Now that I have a little more time I decided to go through a few boxes of documents dating back to the mid to late 70's.
Some basic facts:
Prior to USATF there was the TAC (The Athletics Congress)
Prior to TAC there was the AAU
The AAU had a Standards Committee Chaired by Ted Corbitt.
The present Road Racing Technical Council was formed on September 29, 1983 by TAC.
All measurement criteria prior to that date was under the AAU Standards Committee.
In the late70's through the early 80's Dr. Ken Young and his wife Jennifer established the National Running Data Center to be a clearing house for road racing performances. The NRDC was an indenpendent organization.

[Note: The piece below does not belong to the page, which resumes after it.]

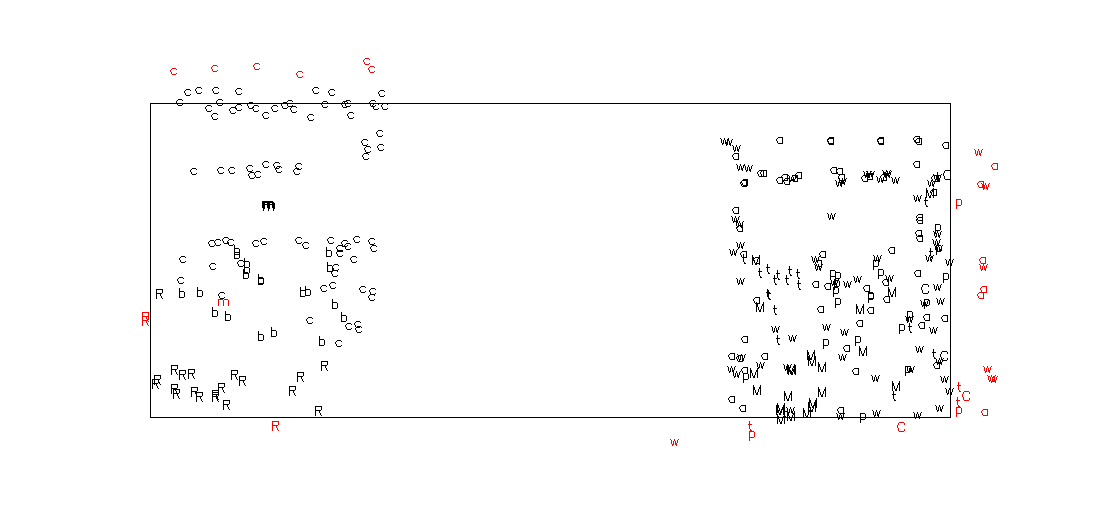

Dr. Young did a tremendous amount of good work to bring order in record keeping to this very young, wild sport of road racing. He was the first to establish a validation program which required a re-measurment of courses. I was the third member (member at large) of the NRDC.
It was Dr. Young along with Ted that established the criteria of sliding tolerances mentioned earlier in this thread. We all new that there was a great range of accuarcy for courses in this country and we wanted to give race directors time to come up to speed.
The main problem was the interpretation of where to measure. Today we measure the SPR (shortest possible route) @ 30 cm to the curb. I can tell you for a fact that there are measurers who measure tighter then that today!
But in the early years most measurers didn't have hands on training.
I just found a 9 page document from Ted Corbitt t titled 'Course Measurement"
"Measure all courses along the path the runner will be expedted to take, including all short cuts, and use the IAAF rule of measuring one meter (3 ft,3 inches) from the curb or parked vehicles or obstacles, in the running direction."
The IAAF said that a course was accurate if it was within 2.5 parts per thousand (105.48 meters for a marathon).
The people who measured the 1981 (and prior) NYC Marathon worked and volunteered for the NYRRC. Fred Lebow was the President, Allan Steinfeld- VP (and technical director of the Marathon). Ted was a member of the NYRRC Board of Directors and in constant communication. The measurers followed what Ted wrote.
I am still working on the dates of these documents but one can easily see why the NYC Marathon measured short by today's standards.
Every year in late winter the IRS arrests a celebrity for tax evasion so the rest of us get scared and file.
The removal of Alberto's mark was a way for some of the powers to be at the time to shake up the road race world.